Xiaoshuai Hao, Haimei Zhao, Hui Zhang, Weiming Li, Rong Yin, Wanqian Zhang, and Jing Zhang

News | Abstract | Method | Results | Preparation | Code | Acknowledgments | Citing

News

  • (2023/9/27) DADA++ is coming.
  • (2023/2/28) Dual Alignment Unsupervised Domain Adaptation for Video-Text Retrieval(DADA) is accepted to CVPR 2023.

Abstract

Video-text retrieval aims at returning the most semantically relevant videos given a textual query, which is a thriving topic in both computer vision and natural language processing communities. This paper focuses on a more challenging task, i.e., Unsupervised Domain Adaptation Video-text Retrieval (UDAVR), wherein training and testing data come from different distributions. Previous approaches are mostly derived from classification-based domain adaptation methods, which are neither multi-modal nor suitable for retrieval tasks. They merely alleviate the domain shift while overlooking the pairwise misalignment issue in the target domain, i.e., there exist no semantic relationships between target videos and texts. To tackle this, we propose a novel method named Dual Alignment Domain Adaptation (DADA++). Specifically, we first introduce cross-modal semantic embedding to generate discriminative source features in a joint embedding space. Besides, we utilize the cross-modal domain adaptations to balance the minimization of domain shift in a smooth manner. Furthermore, we empirically identify the pairwise misalignment in the target domain, and thus propose the integrated Dual Alignment Consistency (iDAC). The proposed iDAC adaptively aligns the video-text pairs, which are more likely to be relevant in the target domain, by verifying their cross-modal semantic proximity reciprocally in both hard and soft manners.
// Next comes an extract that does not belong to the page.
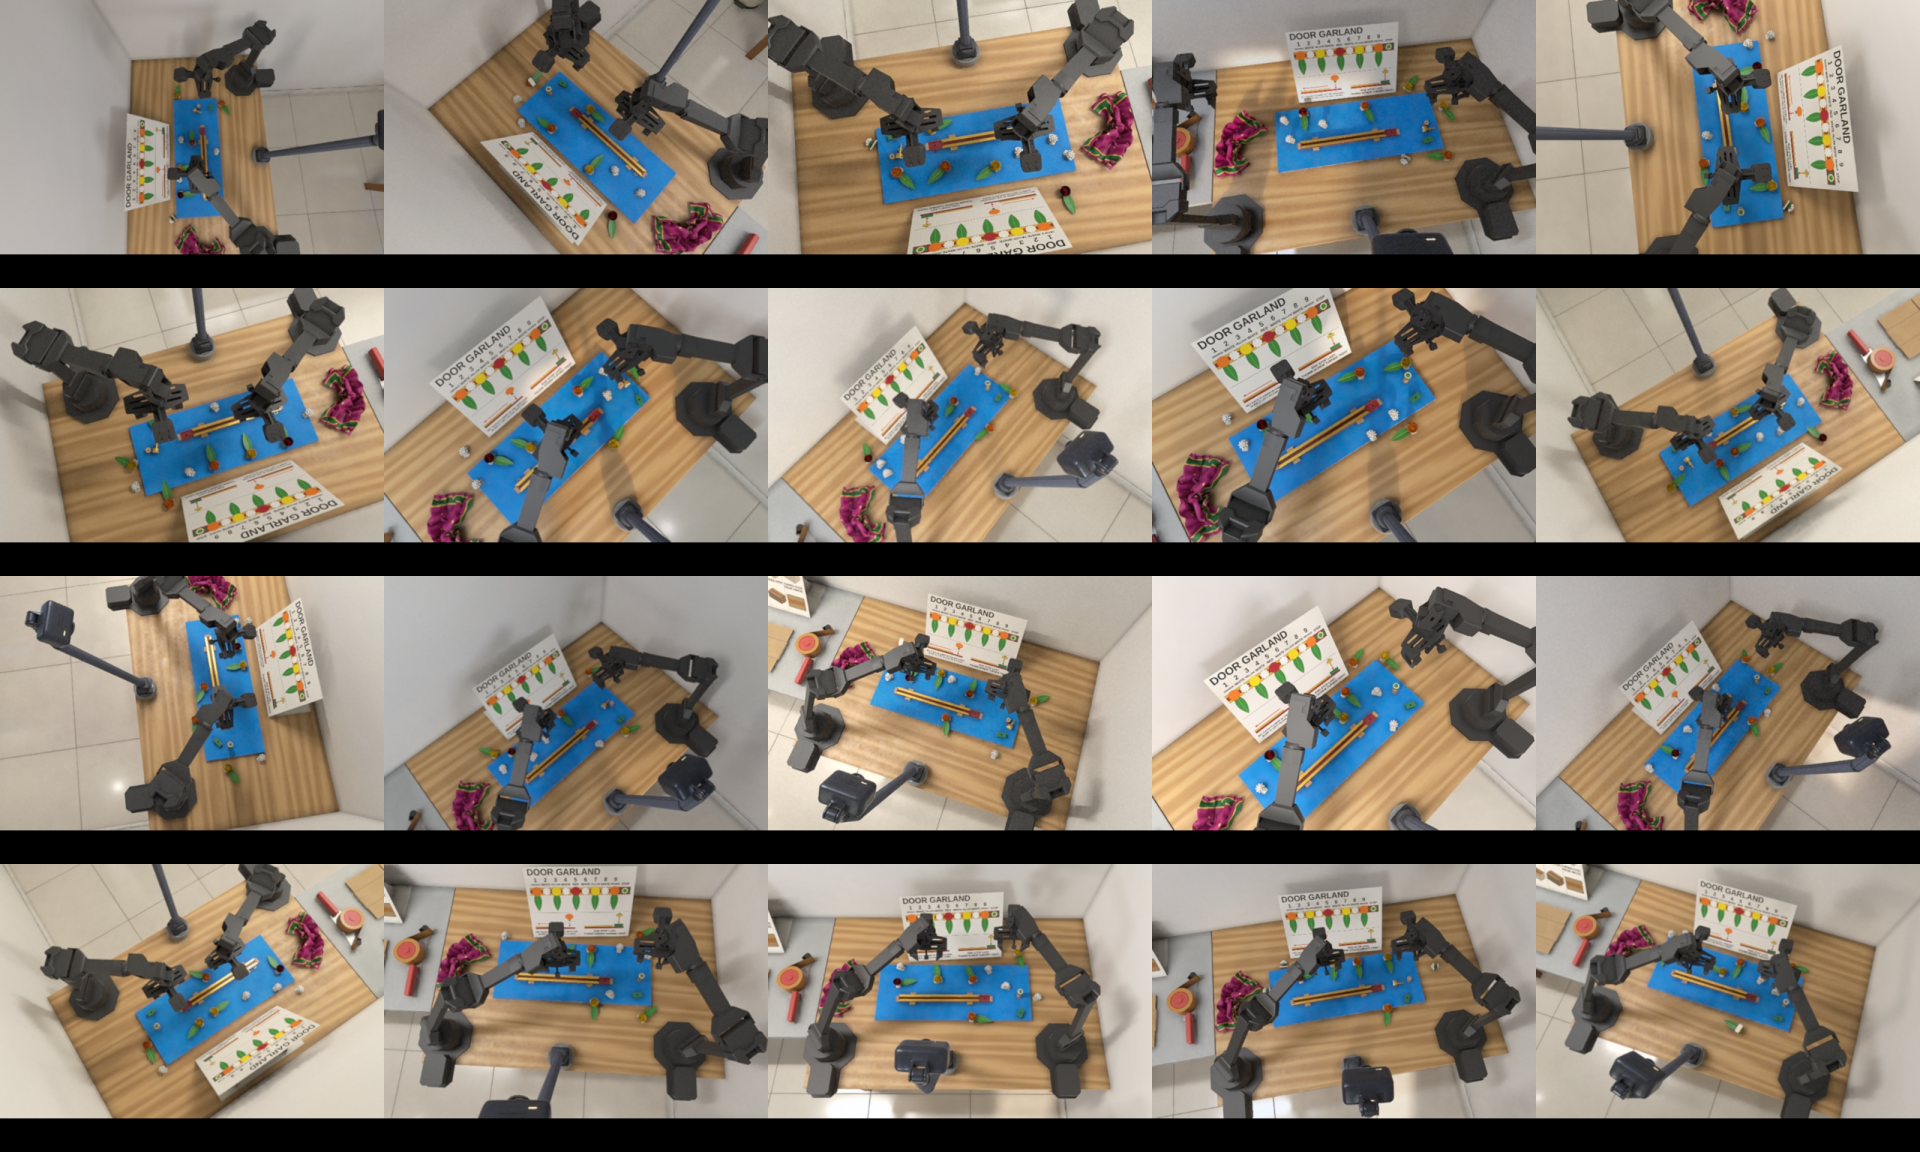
This enables that positive pairs are increasing progressively and the noisy ones will potentially be aligned in the whole training procedure. We also provide insights into the function of DADA++ through the lens of domain adaptation, explaining its superiority in a theoretical way. Compared with state-of-the-art methods, DADA++ achieves 9.4% and 8.5% relative improvements on R@1 under the setting of TGIF→MSR-VTT and TGIF→MSVD respectively, demonstrating its superior performance.

Method

The schematic diagram of DADA++

the framework figure

Illustration of integrated Dual Alignment Consistency (iDAC)

the iDAC figure

Results

the result figure

Quantitative results

quantitative figure

Preparation

Prerequisites

The code is built with the following libraries:

  • Python 3.7
  • Pytorch 1.4.0
  • Transformers 3.1.0
  • Numpy 1.18.1

Data Preparation

Code

Codes coming soon...

Acknowledgments

Some components of this code implementation are adopted from HGR, GPO, CE, MMT, CLIP4Clip, and CLIP2Video. We sincerely appreciate their contributions.

Citing

If you find DADA useful in your research, please kindly consider citing the following paper.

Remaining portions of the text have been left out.